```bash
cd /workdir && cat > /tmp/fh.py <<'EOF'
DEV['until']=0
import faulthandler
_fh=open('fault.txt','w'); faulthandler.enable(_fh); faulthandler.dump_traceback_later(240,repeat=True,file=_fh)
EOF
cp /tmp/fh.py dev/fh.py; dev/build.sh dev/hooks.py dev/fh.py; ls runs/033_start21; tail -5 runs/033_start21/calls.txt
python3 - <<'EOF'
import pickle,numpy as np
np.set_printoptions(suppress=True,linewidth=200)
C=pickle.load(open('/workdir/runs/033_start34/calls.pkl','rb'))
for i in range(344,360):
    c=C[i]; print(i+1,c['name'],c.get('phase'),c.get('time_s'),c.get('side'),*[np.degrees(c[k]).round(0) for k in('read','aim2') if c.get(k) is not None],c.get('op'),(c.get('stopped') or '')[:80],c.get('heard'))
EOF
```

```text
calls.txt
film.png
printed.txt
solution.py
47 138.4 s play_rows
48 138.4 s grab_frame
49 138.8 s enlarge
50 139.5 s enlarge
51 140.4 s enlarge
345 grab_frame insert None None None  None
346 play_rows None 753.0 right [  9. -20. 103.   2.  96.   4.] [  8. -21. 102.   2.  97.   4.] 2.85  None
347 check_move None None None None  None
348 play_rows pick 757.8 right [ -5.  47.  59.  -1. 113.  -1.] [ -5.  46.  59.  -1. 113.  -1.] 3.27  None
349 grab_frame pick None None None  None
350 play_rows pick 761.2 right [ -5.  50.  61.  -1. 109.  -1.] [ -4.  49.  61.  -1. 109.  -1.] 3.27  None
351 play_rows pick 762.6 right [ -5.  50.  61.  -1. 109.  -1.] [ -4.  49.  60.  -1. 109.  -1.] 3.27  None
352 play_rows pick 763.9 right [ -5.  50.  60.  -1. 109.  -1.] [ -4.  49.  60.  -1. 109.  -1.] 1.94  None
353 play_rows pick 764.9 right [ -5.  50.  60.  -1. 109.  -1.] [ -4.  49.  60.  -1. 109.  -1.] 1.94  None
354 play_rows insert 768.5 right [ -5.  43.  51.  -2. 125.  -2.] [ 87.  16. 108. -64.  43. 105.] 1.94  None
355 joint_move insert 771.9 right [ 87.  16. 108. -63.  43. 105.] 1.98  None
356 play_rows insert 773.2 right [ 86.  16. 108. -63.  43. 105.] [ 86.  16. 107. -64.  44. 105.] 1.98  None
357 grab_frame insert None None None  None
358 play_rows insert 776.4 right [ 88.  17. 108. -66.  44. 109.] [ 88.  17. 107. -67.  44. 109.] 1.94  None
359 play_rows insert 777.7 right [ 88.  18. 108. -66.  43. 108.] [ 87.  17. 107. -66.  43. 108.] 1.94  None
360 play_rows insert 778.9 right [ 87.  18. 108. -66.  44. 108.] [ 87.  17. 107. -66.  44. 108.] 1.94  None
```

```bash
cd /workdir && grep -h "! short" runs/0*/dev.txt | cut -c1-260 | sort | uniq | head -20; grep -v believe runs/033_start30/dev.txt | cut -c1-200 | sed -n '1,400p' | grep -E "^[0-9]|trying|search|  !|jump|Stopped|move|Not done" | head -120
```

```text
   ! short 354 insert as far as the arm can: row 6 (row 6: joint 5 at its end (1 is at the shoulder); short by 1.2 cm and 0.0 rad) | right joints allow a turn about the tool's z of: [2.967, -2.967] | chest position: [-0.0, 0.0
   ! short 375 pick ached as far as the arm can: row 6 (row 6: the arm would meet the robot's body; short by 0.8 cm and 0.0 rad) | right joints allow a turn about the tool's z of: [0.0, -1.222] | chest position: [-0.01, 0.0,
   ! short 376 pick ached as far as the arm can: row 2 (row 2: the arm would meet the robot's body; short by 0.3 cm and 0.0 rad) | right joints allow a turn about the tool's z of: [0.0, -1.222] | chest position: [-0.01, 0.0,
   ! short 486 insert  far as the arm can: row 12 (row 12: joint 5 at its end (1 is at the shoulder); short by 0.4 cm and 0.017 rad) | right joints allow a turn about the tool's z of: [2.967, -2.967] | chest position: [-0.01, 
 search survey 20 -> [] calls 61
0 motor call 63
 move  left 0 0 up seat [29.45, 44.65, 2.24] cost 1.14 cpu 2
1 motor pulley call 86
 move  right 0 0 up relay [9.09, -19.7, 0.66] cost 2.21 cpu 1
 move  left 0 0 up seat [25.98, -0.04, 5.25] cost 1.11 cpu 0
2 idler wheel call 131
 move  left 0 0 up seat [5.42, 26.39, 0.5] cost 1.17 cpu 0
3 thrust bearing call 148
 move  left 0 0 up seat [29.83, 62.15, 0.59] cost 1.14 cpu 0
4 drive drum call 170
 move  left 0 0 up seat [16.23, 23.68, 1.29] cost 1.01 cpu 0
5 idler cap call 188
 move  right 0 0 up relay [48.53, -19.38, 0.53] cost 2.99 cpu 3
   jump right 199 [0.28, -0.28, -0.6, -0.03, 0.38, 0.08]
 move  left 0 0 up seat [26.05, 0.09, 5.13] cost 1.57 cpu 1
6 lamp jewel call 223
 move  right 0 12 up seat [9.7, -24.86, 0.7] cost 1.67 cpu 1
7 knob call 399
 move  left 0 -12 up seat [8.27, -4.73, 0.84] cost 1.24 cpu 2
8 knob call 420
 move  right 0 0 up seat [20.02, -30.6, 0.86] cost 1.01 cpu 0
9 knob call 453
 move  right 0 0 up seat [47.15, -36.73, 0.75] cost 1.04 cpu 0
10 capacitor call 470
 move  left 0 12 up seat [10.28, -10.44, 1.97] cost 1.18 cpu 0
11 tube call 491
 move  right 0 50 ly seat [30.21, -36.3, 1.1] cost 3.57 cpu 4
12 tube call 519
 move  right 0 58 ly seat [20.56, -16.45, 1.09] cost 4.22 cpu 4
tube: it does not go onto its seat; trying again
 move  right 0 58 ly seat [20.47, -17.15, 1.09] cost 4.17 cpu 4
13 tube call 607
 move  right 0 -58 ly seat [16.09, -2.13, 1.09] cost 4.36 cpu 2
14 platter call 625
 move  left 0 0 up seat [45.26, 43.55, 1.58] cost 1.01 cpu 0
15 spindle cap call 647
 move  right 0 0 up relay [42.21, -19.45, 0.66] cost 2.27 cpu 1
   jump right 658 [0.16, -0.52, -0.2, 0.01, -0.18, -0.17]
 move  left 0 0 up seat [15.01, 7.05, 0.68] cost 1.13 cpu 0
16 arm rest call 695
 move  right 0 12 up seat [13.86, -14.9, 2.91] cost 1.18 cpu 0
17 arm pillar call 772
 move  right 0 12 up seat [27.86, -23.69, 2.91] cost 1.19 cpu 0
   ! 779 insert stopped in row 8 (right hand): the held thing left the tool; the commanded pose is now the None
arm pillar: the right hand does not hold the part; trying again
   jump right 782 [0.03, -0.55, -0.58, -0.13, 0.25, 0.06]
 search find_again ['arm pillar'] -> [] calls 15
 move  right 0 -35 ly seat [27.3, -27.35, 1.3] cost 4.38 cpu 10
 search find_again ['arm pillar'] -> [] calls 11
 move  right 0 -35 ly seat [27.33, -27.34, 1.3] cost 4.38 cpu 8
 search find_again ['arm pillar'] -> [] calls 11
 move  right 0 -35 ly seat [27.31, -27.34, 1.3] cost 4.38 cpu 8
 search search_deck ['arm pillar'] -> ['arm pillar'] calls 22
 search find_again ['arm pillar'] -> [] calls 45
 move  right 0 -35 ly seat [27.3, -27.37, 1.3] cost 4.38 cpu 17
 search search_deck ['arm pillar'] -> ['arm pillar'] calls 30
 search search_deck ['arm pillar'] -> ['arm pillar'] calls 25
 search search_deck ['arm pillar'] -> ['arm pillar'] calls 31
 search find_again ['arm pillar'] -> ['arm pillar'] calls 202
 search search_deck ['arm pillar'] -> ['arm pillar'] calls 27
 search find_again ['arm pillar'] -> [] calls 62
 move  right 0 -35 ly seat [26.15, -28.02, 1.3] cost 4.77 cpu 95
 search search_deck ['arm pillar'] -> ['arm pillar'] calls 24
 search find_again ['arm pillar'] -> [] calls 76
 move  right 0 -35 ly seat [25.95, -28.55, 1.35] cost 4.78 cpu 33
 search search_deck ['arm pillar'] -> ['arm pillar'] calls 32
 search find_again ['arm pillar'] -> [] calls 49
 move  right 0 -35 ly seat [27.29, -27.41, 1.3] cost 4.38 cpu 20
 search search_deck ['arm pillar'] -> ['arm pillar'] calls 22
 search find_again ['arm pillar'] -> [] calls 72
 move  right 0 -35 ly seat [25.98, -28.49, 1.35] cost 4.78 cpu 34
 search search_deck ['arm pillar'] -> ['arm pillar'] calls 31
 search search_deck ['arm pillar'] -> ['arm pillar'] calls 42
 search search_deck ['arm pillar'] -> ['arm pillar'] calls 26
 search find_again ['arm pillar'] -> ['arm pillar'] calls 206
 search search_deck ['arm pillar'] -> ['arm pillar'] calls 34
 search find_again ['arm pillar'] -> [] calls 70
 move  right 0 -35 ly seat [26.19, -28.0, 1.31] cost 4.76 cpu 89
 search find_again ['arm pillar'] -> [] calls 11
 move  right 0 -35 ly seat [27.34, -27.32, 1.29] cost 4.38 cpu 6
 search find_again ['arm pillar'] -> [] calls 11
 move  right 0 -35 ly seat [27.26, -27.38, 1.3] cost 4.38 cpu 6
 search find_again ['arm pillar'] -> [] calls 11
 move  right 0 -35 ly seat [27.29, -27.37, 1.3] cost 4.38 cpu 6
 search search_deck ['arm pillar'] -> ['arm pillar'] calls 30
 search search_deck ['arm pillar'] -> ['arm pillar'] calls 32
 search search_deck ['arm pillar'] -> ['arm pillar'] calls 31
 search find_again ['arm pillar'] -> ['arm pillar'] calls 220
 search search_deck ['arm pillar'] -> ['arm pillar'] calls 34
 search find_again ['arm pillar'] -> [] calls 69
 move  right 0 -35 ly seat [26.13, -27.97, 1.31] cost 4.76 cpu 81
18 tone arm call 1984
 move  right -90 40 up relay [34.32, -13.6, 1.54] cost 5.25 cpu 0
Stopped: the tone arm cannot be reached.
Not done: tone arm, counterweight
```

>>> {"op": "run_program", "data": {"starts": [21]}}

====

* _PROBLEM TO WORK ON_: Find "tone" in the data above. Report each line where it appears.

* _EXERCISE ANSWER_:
18 tone arm call 1984
Stopped: the tone arm cannot be reached.
Not done: tone arm, counterweight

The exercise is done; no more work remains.